If no water comes out, there may be a blockage in the tube (s) on the way down to the rockers. IF this is the case (not likely) gently run a thin wire down into the drain holes at edges of open sunroof recessed areas. Don't get aggressive with this or you'll dislodge the tube and have major headaches.
IdahoDoug
final sales price was $15,200. i was surprised at the overall condition. the leather of the seats isn't cracked, the stereo works, the windows are strong, tranny shifts reasonably smoothly, carpets are perfect, and the red paint is in great condition.
i would adjust your price accordingly. unfortunately, there just aren't many good examples of these things out there right now. another couple was came in as were signing the papers AND as i was getting in t drive off, yet another guy showed up to buy the rig, or so it appeared.
good luck.
ace
1. Are these typical prices for brake jobs?
2. Why are the fronts more expensive than the rears?
3. I only have 50,000 miles on the rig, is it necessary to turn the rotors?
4. Is it difficult to change the brake pads yourself? I've changed brakes on other cars in the past with no problems, but never on a TLC.
Thanks.
Anyway, just changing the pads is very easy, especially on a TLC. All you really need to do is put the rig on jack stands and pull the wheels to get access to the pads. However, I would recommend re-packing the wheel bearings. I never turn rotors on my 80 series TLC as they quickly warp, but uzj100 rotors may be thicker from the factory. I wouldn't turn them unless they are warped (pulsing brake pedal), but some folks like to turn them every time. It's your call.
If you want to do all the work yourself, you'll need 2 hub seals for the front end and a set of brake pads. You can pull the rotors and take them to any machine shop or brake shop to be turned for $10 or less each. Not sure how the rear end is setup, but if it's full-floating, you'll need 2 hub seals for it, too. Just like the front. A bearing packer from Sears works well, but cleaning the bearings and packing by hand is fine, too. Pick up a Haynes or factory manual to get torque values.
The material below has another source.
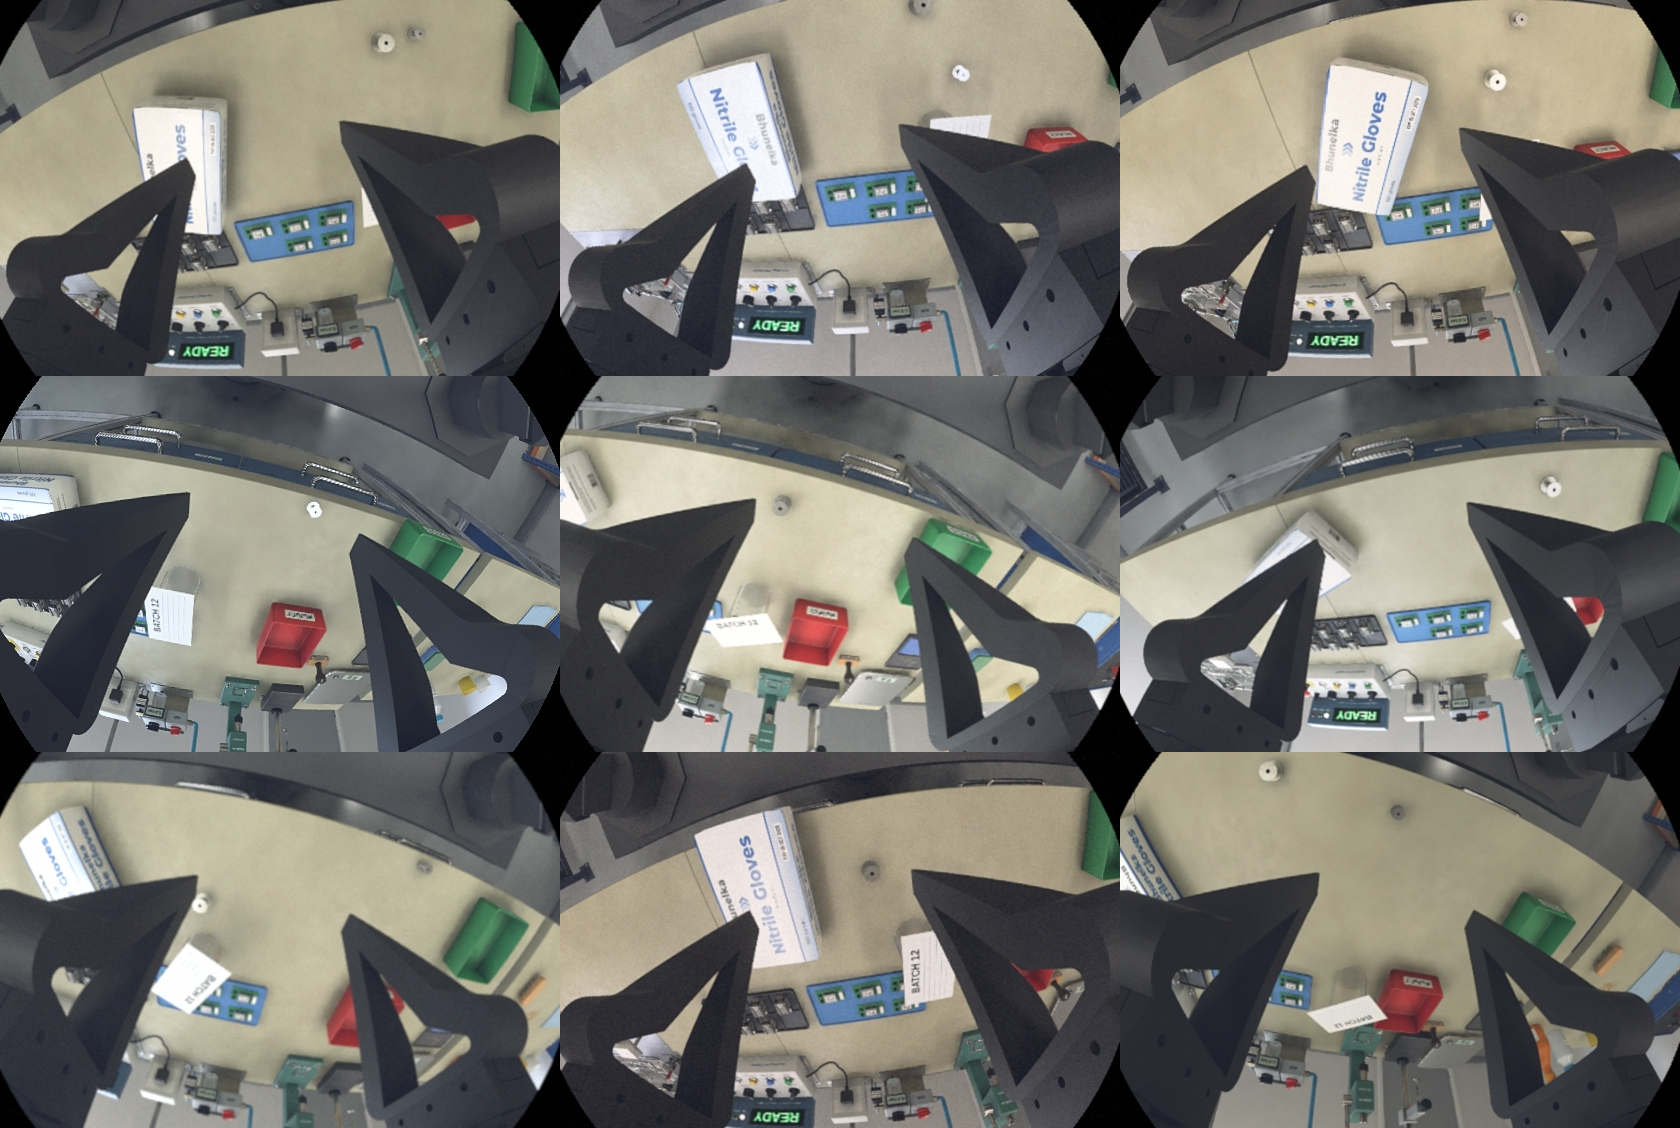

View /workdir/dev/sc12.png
For tools, you'll need a hub socket and possibly c-clip pliers. A torque wrench is helpful. To just do the pads, no special tools are needed.
At 50K miles, I would flush the brake fluid.
Thanks very much for the fast, detailed and informative response. I can always count on this board for good info.
Thanks.
IdahoDoug
The negatives
The LC is used. It gets worst gas mileage especially since the new 4runner has the 5 speed automatic and weights less.
I would still go for the LC. Try to find a used one that is Toyota Certified and that will cover the major compenents (engine, drivetrain, etc.) for 6 years, 100k miles.
Also, try to find a used LC on a Toyota lot and compare it side by side to a '03 4Runner and you will discover which one is ultimately right you and your family. I mean get the keys to both and park them side by side with the doors open and you will see what I mean.
Of course, I would still choose the LC.
Good Luck!
Andrew
Raleigh, NC
'99 LC, ARB Winch Bar, OME Lift Kit, BFG'd ATs 285/75 R 16's
excellent business concept... i hope they make it!